A particle executes SHM according to equation \(2\frac{d^2x}{dt^2} + 100x = 0\) (where \(x\) is in m and \(t\) is in second). Its time period of oscillation is

1. \(\frac{5\pi}{\sqrt{2}}\text{ s}\)
2. \(5\sqrt{2}\pi\text{ s}\)
3. \(2\sqrt{5}\pi\text{ s}\)
4. \(\frac{\sqrt{2}}{5}\pi\text{ s}\)
View Answer

Divide the given equation by 2 to get \(\frac{d^2x}{dt^2} + 50x = 0\). Comparing this with the standard SHM differential equation \(\frac{d^2x}{dt^2} + \omega^2x = 0\) gives \(\omega = \sqrt{50} = 5\sqrt{2}\text{ rad/s}\). The time period is \(T = \frac{2\pi}{\omega} = \frac{2\pi}{5\sqrt{2}} = \frac{\sqrt{2}}{5}\pi\text{ s}\).

Question 19: easy

A body is executing simple harmonic motion with frequency \(n\), the frequency of its potential energy is

1. \(4n\)
2. \(n\)
3. \(2n\)
4. \(3n\)
View Answer

In SHM, potential energy oscillates with twice the frequency of displacement. Since the displacement frequency is \(n\), the potential energy frequency is \(2n\).

Question 20: easy

A spring is stretched by \(5\text{ cm}\) by a force \(10\text{ N}\).
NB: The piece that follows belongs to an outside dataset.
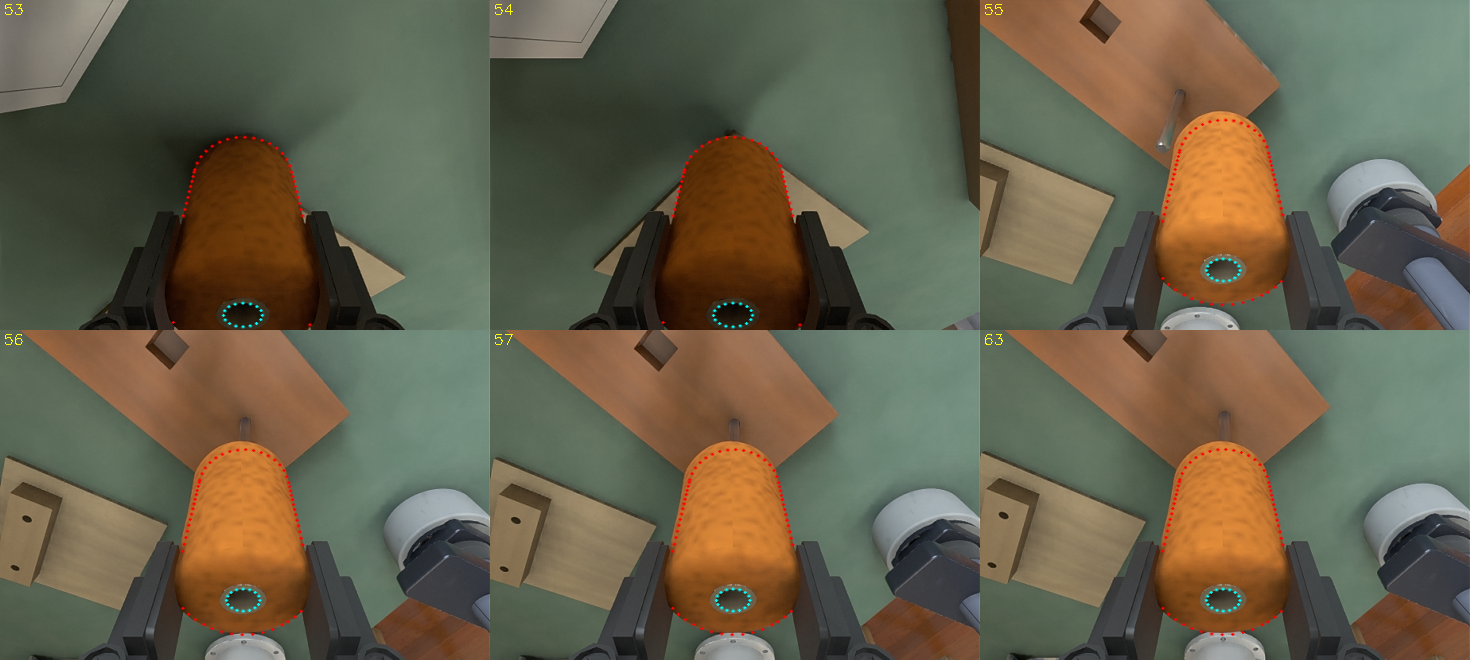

The time period of the oscillations when a mass of \(2\text{ kg}\) is suspended by it is

1. 0.628 s
2. 0.0628 s
3. 6.28 s
4. 3.14 s
View Answer

The spring constant is \(k = \frac{F}{x} = \frac{10}{0.05} = 200\text{ N/m}\). The time period of the spring-mass system is \(T = 2pi \sqrt{\frac{m}{k}} = 2pi \sqrt{\frac{2}{200}} = 0.2pi \approx 0.628\text{ s}\).